Righting my writing
[Currently sipping Jasmine Peony tea from The Jasmine Pearl Company in Portland, OR]
I was a prolific writer in my childhood and throughout adolescence. The impetuses during those various stages of life differed greatly but nevertheless, I wrote.
It likely started with the game I made up as a kid once I was gifted a dictionary. I would flip through it to learn random words and challenge myself to use them correctly at school. Eventually, those words became part of my everyday vocabulary.
Yes, I was the sixth-grader proudly wielding “juxtaposition” in class as if being a word nerd was worthy of pride (Present Minerva stage-whispers to Past Minerva: “It is. You go, girl.”).
I also found refuge in reading and devoured books from my local library, often adventuring through titles that were marked as being beyond my grade level but were really just opportunities to flex my dictionary skills and imagine worlds beyond my experiences as a Chinese-Vietnamese American daughter of refugees living at a very low income level.

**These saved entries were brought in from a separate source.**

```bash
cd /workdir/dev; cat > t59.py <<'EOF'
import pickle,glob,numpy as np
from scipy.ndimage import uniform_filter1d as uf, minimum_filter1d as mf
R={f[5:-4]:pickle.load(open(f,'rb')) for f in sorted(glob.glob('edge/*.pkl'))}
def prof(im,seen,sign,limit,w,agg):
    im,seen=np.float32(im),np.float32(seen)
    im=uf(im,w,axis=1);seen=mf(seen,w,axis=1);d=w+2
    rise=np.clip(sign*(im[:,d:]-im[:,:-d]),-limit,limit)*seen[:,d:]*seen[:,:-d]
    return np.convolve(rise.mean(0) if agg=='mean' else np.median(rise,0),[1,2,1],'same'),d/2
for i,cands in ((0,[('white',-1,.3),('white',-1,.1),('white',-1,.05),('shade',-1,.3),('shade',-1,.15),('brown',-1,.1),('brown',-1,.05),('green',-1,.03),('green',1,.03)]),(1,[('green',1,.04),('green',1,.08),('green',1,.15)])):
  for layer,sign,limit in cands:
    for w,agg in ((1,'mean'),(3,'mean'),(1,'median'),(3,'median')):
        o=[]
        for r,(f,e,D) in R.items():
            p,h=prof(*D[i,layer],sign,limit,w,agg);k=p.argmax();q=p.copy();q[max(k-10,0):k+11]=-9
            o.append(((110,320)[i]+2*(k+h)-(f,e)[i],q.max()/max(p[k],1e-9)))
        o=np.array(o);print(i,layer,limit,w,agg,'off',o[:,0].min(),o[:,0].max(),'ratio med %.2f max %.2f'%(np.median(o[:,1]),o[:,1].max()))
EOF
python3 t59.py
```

Looking at and thinking about words so much were the gateway into writing, and I began with poetry. I rained down upon journals with emotional showers and imaginative language to express how I saw society. I stormed with feelings. I raged and was praised. Somewhere in my parents’ house is an anthology of youth poetry from the county library that included one of my poems among competition winners. I don’t remember the exact work but it was probably angsty.
This itch to write and make meaning of words followed me into young adulthood. I embraced the love hard by majoring in English in college, studying flowery language and filling notebooks with unfinished stories.
But then I lost confidence and in several ways, inspiration.
It happens when you start digging into works you admire. You develop a taste for what is great, and in your frustration to master your art, you pull back. What I wrote was never good enough because I knew what excellence looked like. Sounded like. Felt like.
I also stopped feeling so much all. the. time. Hormones and puberty definitely take your brain for a wild ride.
On top of self-deprecating inner dialogue, I entered the working world where simple language reigned supreme (aka layman’s terms). The words should make customers feel like they’re talking to “real human beings” or at least, people who understood them. My penchant for lofty words would not lead to desired results.
So my style changed. My writing frequency slowed, then ceased. I ceded to doubts and professional requirements.
And I’ve felt like a part of me was missing since.
I shared a smidge of these thoughts on a LinkedIn post not too long ago, along with an homage to the loss:
A litany of literariness once ambushed me on the regular
But since my bodacious emotions have been mollified over time
And a thin-lipped practicality has taken over
Such amusements Muse me no more
And I mourn the usurpation by corporate speak.
At least could I have had a funeral for the passing of literary loquaciousness?
Or a delirious yet deliciously-dictioned dire dirge?
However, the more I’ve considered this lack, the more I’ve realized that reinvigorating the poetic torrents within me is within my control.
A master of words knows when to wield which word for whom and why. I can boil complex ideas down to pithy catchphrases for my white-collar work while also running amok among synecdoches and soliloquies, collarless in the witching hour. Well, maybe earlier in the day because I still need my 7-8 hours of sleep every night…
And so it’s time to right my writing.